In order to quantify the possible impact of increased bargaining leverage, the Commission used a calibrated bargaining model, which predicted a substantial post-merger increase in licensing fees. In applying this model, the Commission was able to rely on empirical estimates of the likely switching rates that would result from a potential blackout. These estimates were based on: (1) the parties’ own internal estimates of likely customer switching after a blackout, and (2) measured departure rates following a contemporaneous natural experiment, since Telia had recently made the distribution of some premium sports content exclusive on its network.

As was mentioned above, this case was cleared subject to significant access remedies.

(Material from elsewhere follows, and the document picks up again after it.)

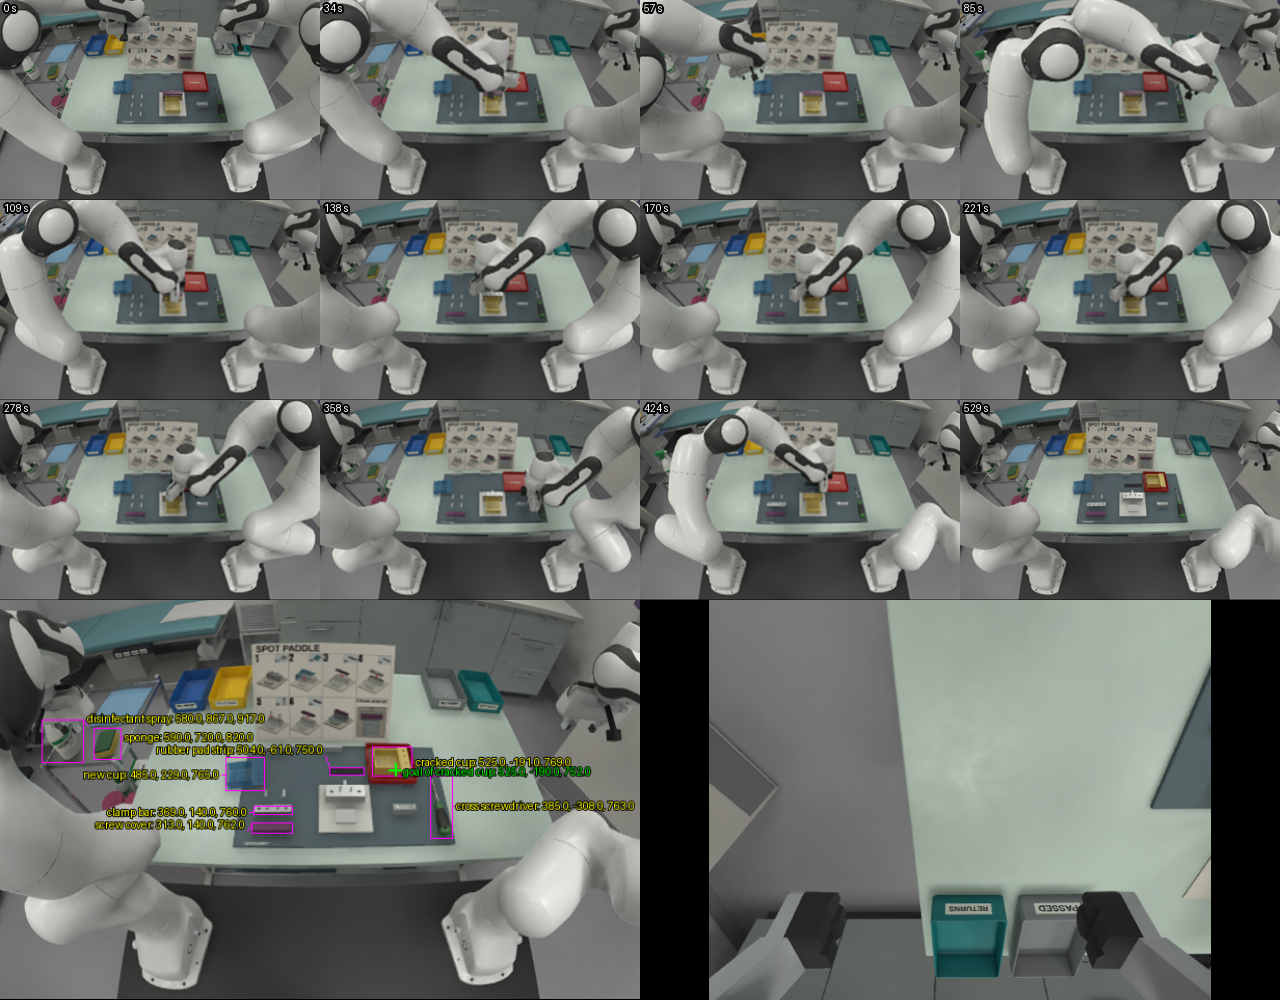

Wieland/Aurubis concerned the proposed merger of two copper producers with both vertical and horizontal links. Concretely, Wieland set out to acquire Aurubis’s downstream rolled copper operations, which led to standard horizontal overlaps. Moreover, Wieland planned to take sole control of Schwermetall, an upstream joint venture with Aurubis that provided pre-rolled strip (an input) to both firms and also to downstream competitors.

The pre-merger joint venture allowed both Wieland and Aurubis to obtain pre-rolled strip at preferential conditions to avoid double marginalization. Third-party rivals were instead charged profit-maximizing prices. In other words, the transaction did not generate significant scope for EDM. On the contrary, the transaction was likely to raise downstream prices due to the significant horizontal overlap between Wieland and Aurubis in rolled copper production.

In addition, the proposed merger was likely to generate strong incentives to raise the upstream prices for pre-rolled strip toward Wieland’s competitors. Pre-merger, Schwermetall had maintained operational independence from its parent companies with respect to third-party sales. This independence would cease after the transaction. Schwermetall was therefore likely to increase its prices, as this would benefit Wieland in the downstream market for rolled copper.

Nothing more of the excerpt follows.